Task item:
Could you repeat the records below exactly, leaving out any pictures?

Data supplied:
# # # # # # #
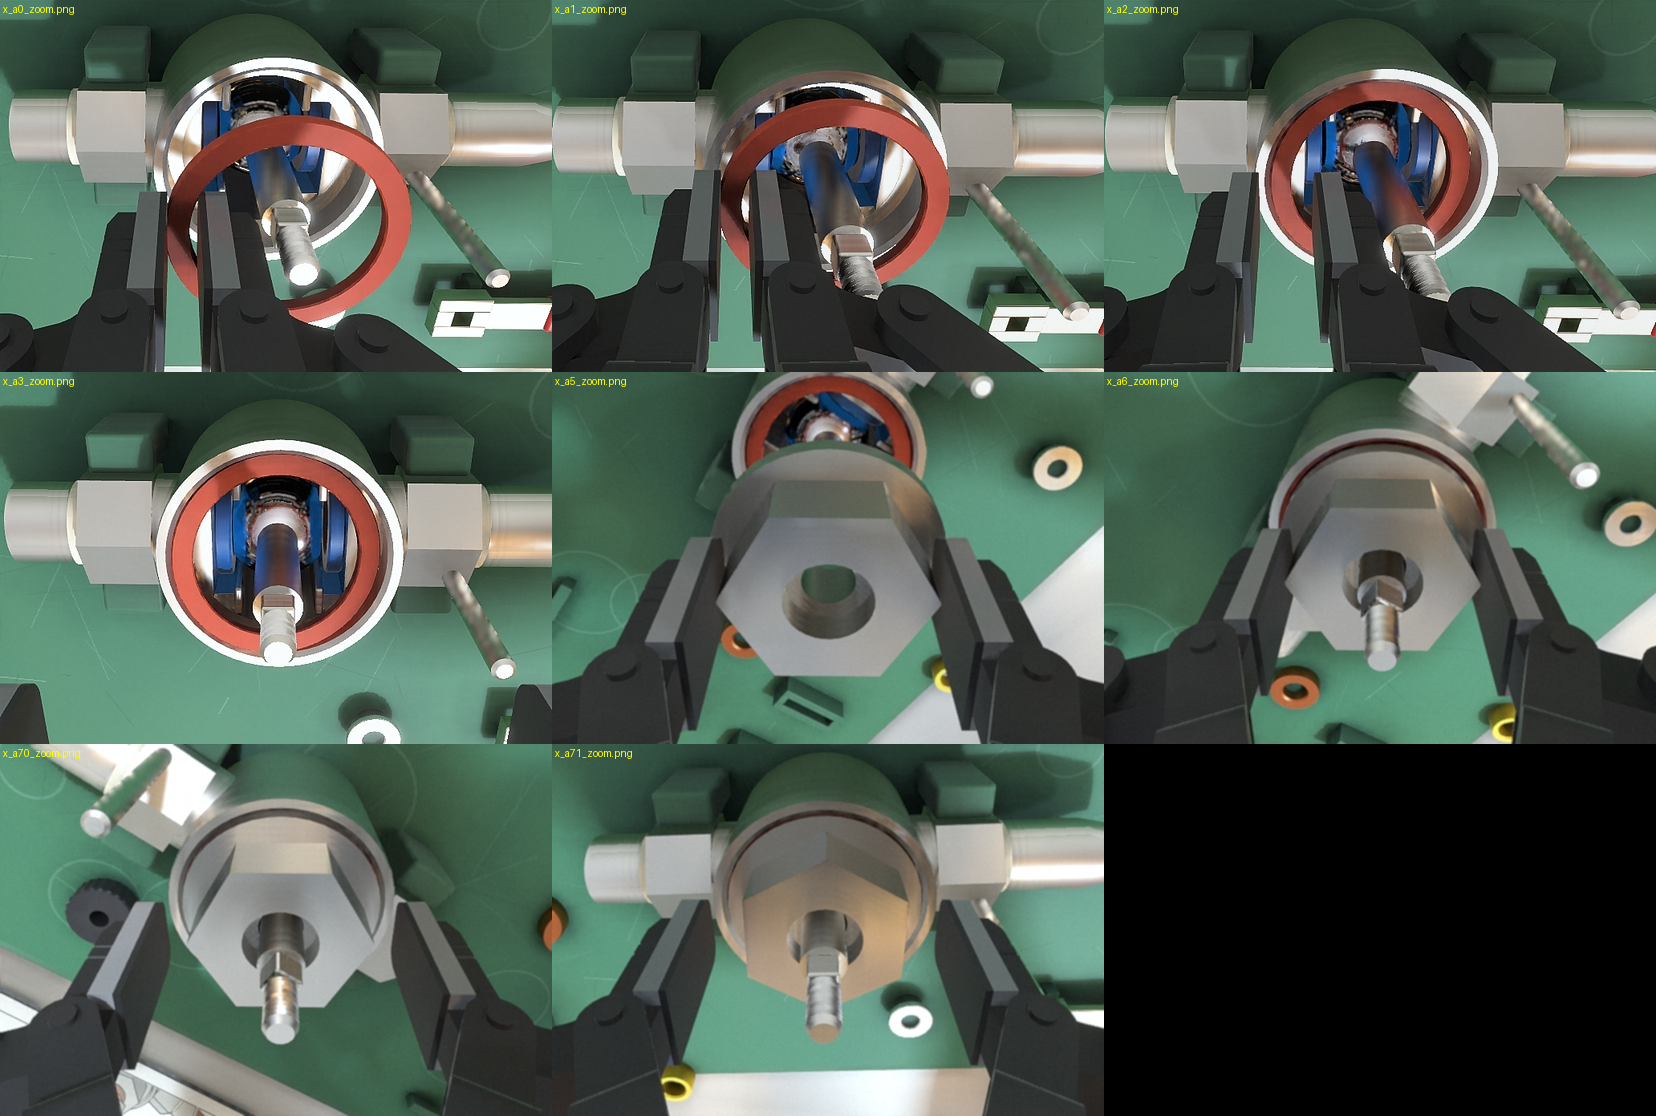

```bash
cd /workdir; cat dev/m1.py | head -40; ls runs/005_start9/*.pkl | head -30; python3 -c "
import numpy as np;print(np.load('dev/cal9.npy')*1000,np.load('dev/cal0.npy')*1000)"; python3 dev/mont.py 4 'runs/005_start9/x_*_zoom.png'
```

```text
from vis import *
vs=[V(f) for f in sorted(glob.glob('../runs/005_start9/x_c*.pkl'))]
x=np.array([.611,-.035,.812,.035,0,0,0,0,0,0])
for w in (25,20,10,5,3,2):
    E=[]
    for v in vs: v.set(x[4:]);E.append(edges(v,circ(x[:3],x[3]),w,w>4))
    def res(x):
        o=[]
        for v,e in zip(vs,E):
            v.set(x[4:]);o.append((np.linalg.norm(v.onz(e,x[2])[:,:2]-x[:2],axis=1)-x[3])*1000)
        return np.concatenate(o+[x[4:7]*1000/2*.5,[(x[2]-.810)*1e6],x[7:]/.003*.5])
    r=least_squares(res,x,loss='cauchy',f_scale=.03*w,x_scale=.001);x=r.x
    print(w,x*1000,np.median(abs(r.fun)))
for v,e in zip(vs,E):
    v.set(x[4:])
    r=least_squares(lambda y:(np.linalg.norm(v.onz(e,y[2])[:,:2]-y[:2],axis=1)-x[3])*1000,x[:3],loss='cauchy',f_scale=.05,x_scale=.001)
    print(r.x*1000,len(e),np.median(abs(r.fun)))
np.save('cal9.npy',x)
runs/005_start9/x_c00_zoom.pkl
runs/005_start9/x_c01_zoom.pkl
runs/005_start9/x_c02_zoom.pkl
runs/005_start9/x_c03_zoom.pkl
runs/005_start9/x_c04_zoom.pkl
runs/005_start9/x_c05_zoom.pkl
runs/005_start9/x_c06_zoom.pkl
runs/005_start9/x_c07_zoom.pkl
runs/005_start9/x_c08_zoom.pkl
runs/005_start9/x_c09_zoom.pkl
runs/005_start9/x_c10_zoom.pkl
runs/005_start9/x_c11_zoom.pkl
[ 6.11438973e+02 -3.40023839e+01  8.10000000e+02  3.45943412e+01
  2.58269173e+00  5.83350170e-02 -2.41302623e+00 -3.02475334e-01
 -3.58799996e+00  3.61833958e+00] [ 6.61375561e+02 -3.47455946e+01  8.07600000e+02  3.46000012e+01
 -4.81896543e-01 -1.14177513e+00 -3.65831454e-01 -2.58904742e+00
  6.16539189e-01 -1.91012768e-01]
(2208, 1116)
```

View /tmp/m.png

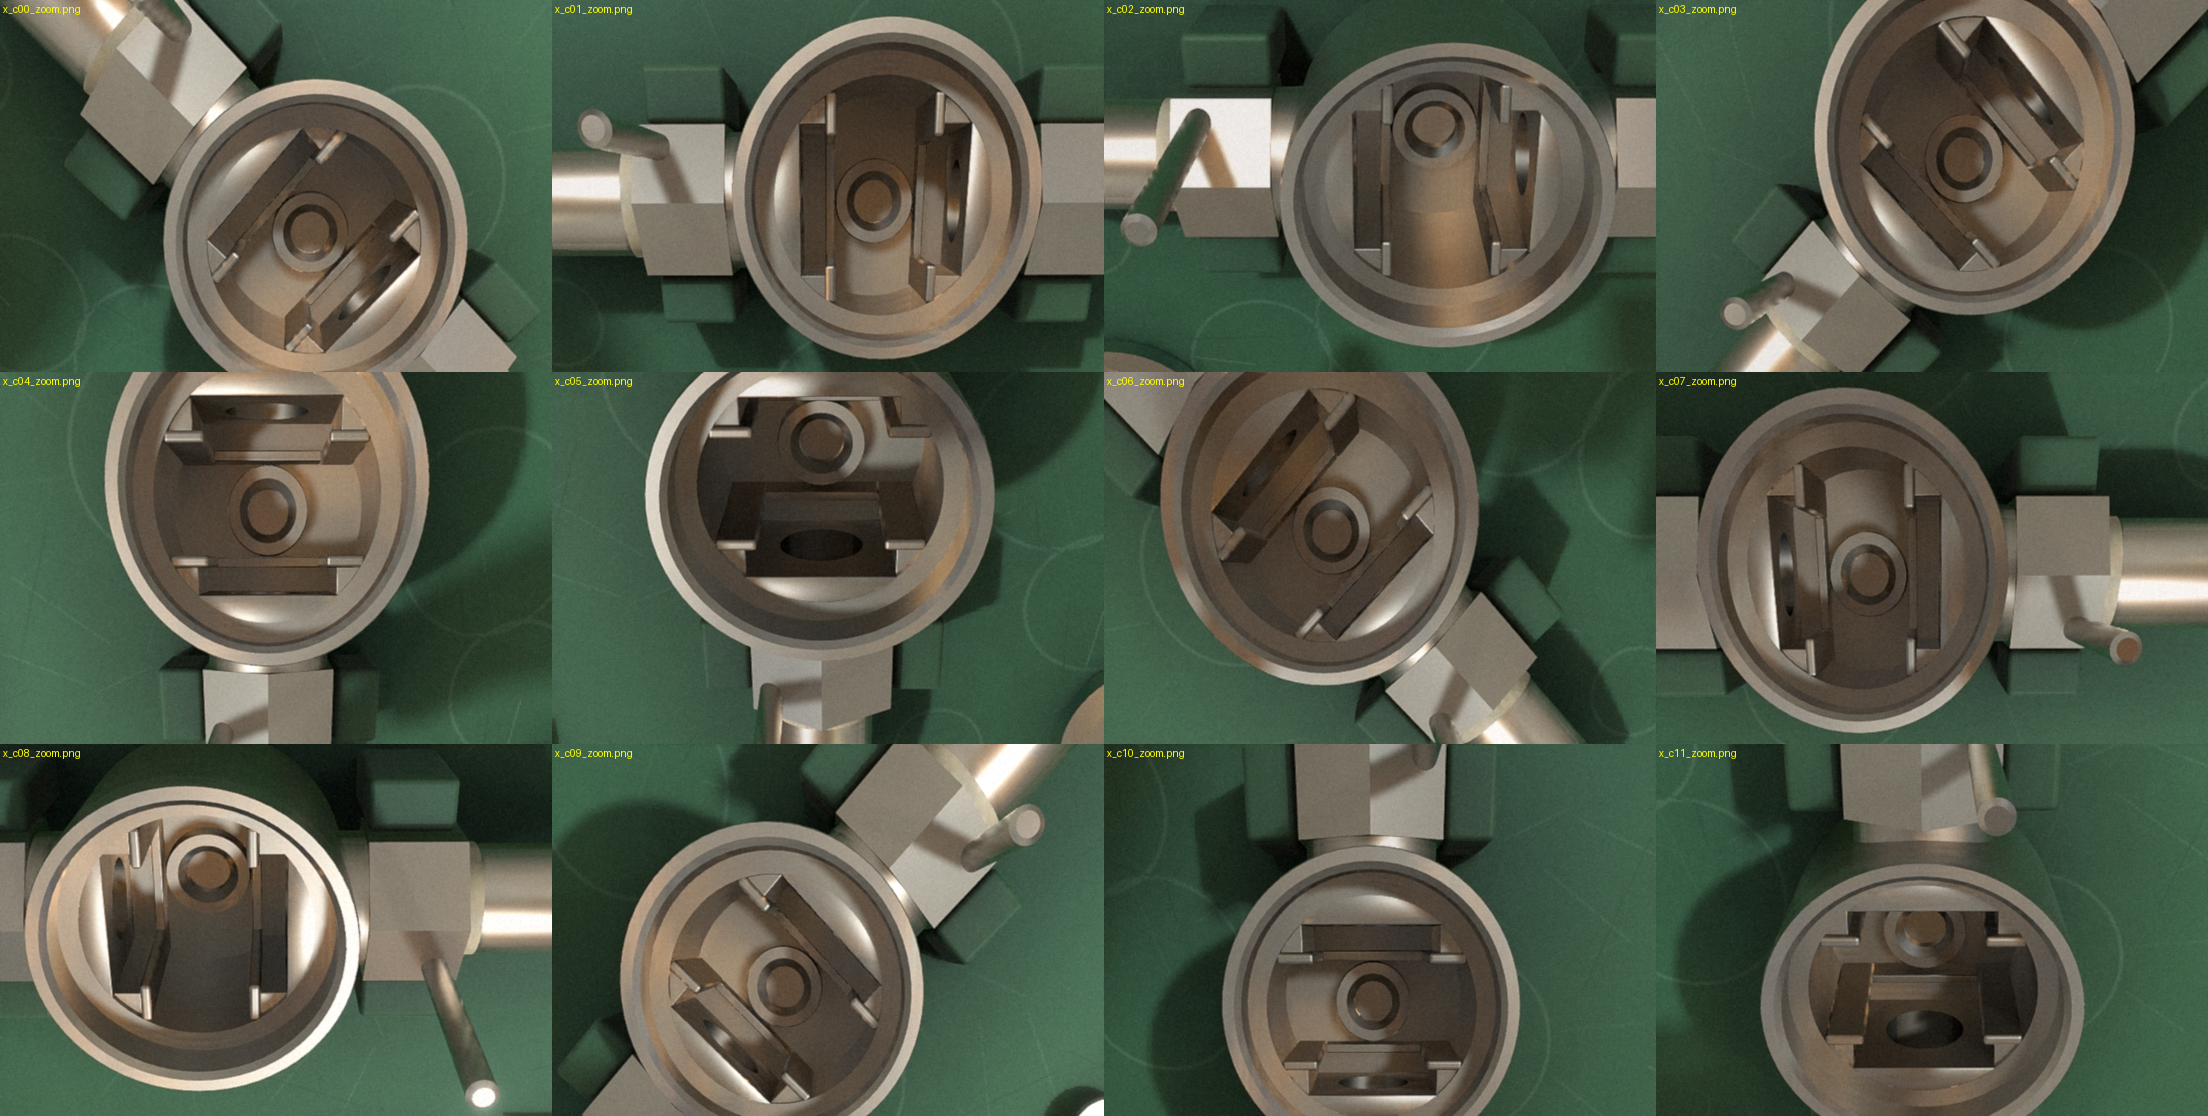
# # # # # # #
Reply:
```bash
cd /workdir; cat dev/m1.py | head -40; ls runs/005_start9/*.pkl | head -30; python3 -c "
import numpy as np;print(np.load('dev/cal9.npy')*1000,np.load('dev/cal0.npy')*1000)"; python3 dev/mont.py 4 'runs/005_start9/x_*_zoom.png'
```

```text
from vis import *
vs=[V(f) for f in sorted(glob.glob('../runs/005_start9/x_c*.pkl'))]
x=np.array([.611,-.035,.812,.035,0,0,0,0,0,0])
for w in (25,20,10,5,3,2):
    E=[]
    for v in vs: v.set(x[4:]);E.append(edges(v,circ(x[:3],x[3]),w,w>4))
    def res(x):
        o=[]
        for v,e in zip(vs,E):
            v.set(x[4:]);o.append((np.linalg.norm(v.onz(e,x[2])[:,:2]-x[:2],axis=1)-x[3])*1000)
        return np.concatenate(o+[x[4:7]*1000/2*.5,[(x[2]-.810)*1e6],x[7:]/.003*.5])
    r=least_squares(res,x,loss='cauchy',f_scale=.03*w,x_scale=.001);x=r.x
    print(w,x*1000,np.median(abs(r.fun)))
for v,e in zip(vs,E):
    v.set(x[4:])
    r=least_squares(lambda y:(np.linalg.norm(v.onz(e,y[2])[:,:2]-y[:2],axis=1)-x[3])*1000,x[:3],loss='cauchy',f_scale=.05,x_scale=.001)
    print(r.x*1000,len(e),np.median(abs(r.fun)))
np.save('cal9.npy',x)
runs/005_start9/x_c00_zoom.pkl
runs/005_start9/x_c01_zoom.pkl
runs/005_start9/x_c02_zoom.pkl
runs/005_start9/x_c03_zoom.pkl
runs/005_start9/x_c04_zoom.pkl
runs/005_start9/x_c05_zoom.pkl
runs/005_start9/x_c06_zoom.pkl
runs/005_start9/x_c07_zoom.pkl
runs/005_start9/x_c08_zoom.pkl
runs/005_start9/x_c09_zoom.pkl
runs/005_start9/x_c10_zoom.pkl
runs/005_start9/x_c11_zoom.pkl
[ 6.11438973e+02 -3.40023839e+01  8.10000000e+02  3.45943412e+01
  2.58269173e+00  5.83350170e-02 -2.41302623e+00 -3.02475334e-01
 -3.58799996e+00  3.61833958e+00] [ 6.61375561e+02 -3.47455946e+01  8.07600000e+02  3.46000012e+01
 -4.81896543e-01 -1.14177513e+00 -3.65831454e-01 -2.58904742e+00
  6.16539189e-01 -1.91012768e-01]
(2208, 1116)
```

View /tmp/m.png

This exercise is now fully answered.